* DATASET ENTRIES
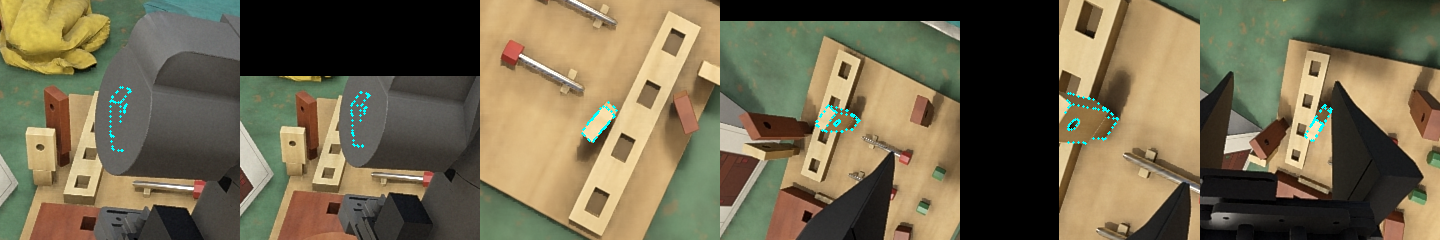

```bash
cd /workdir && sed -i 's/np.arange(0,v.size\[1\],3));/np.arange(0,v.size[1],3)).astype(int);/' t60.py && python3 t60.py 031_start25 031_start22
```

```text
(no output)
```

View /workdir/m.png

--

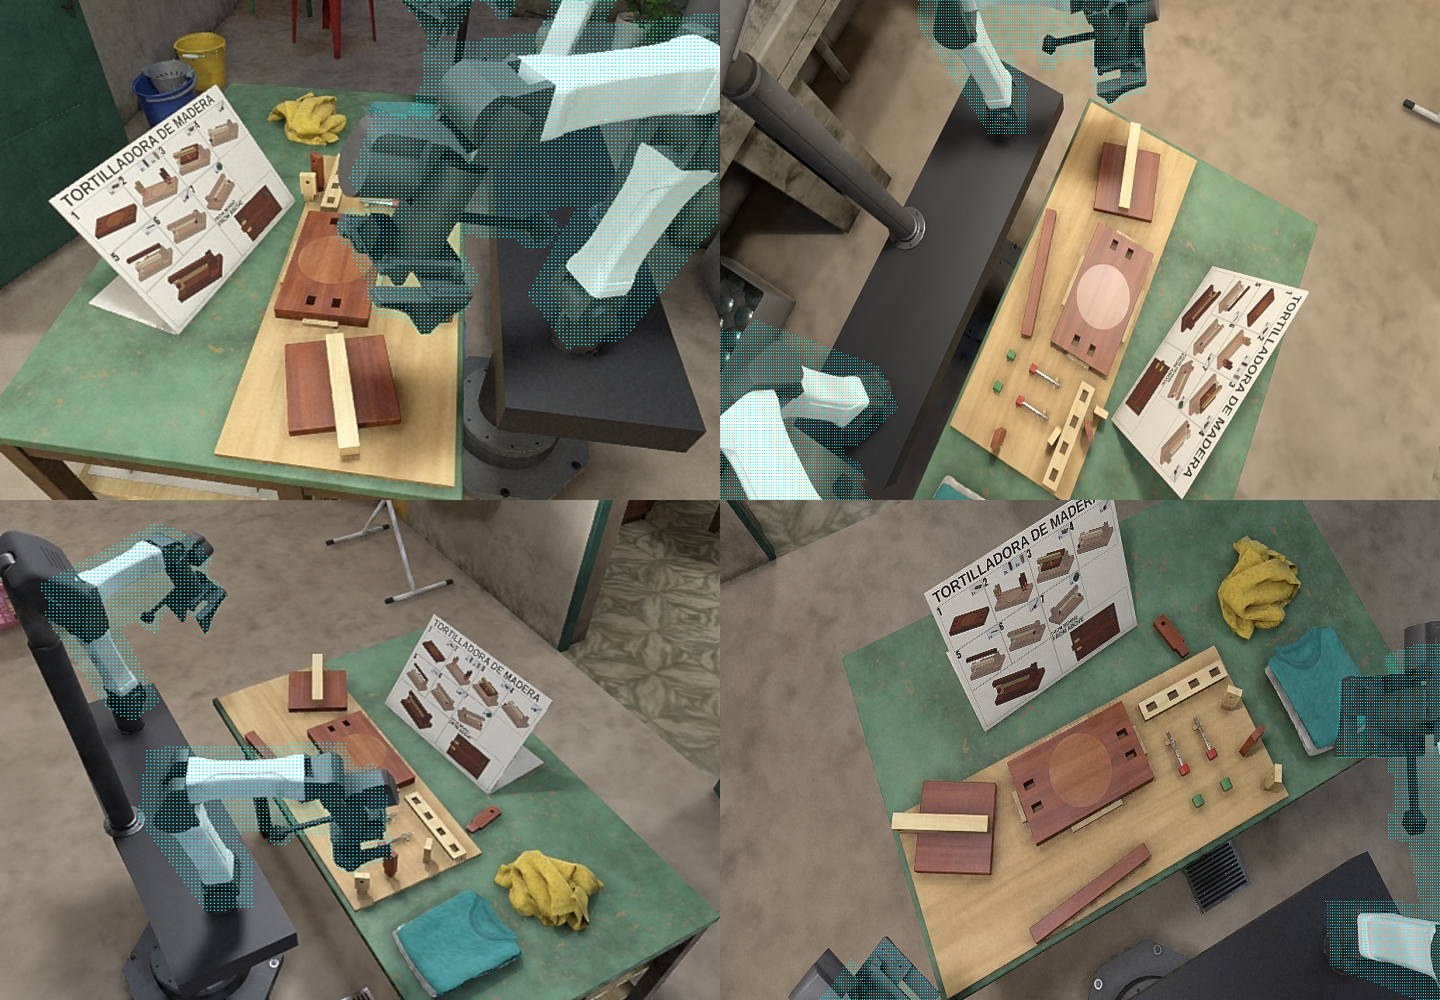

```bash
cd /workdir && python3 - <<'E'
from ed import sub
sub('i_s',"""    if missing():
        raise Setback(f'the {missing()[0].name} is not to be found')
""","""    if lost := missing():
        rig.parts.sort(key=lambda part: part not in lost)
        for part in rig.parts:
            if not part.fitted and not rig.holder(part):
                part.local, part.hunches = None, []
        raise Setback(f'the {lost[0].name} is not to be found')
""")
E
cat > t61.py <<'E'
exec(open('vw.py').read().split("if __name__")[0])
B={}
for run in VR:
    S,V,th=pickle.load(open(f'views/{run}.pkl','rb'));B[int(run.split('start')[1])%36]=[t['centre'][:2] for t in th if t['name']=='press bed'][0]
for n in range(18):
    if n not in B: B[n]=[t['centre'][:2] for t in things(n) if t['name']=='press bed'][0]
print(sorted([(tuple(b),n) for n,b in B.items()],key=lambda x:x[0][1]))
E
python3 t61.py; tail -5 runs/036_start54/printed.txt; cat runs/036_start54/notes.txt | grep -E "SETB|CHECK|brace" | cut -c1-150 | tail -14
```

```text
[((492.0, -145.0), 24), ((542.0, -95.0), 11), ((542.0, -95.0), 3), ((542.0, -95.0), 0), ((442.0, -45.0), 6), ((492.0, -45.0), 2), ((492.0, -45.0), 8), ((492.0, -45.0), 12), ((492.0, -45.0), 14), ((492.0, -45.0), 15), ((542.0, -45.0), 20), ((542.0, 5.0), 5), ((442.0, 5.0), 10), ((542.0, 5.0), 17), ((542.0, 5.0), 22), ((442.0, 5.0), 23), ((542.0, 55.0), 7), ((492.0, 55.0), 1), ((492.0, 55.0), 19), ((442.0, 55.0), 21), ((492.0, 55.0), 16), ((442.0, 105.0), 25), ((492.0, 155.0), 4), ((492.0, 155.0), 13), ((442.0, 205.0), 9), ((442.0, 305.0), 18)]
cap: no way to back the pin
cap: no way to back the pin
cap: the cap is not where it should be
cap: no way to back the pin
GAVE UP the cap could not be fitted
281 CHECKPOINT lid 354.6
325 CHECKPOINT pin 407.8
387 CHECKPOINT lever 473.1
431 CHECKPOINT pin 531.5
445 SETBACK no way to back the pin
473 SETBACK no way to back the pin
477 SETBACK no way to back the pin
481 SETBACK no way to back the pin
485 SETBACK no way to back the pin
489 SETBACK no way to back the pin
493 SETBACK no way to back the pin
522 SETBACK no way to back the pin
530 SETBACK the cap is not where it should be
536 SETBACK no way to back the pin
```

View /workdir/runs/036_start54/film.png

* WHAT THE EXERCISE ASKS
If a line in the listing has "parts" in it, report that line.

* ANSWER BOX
        rig.parts.sort(key=lambda part: part not in lost)
        for part in rig.parts:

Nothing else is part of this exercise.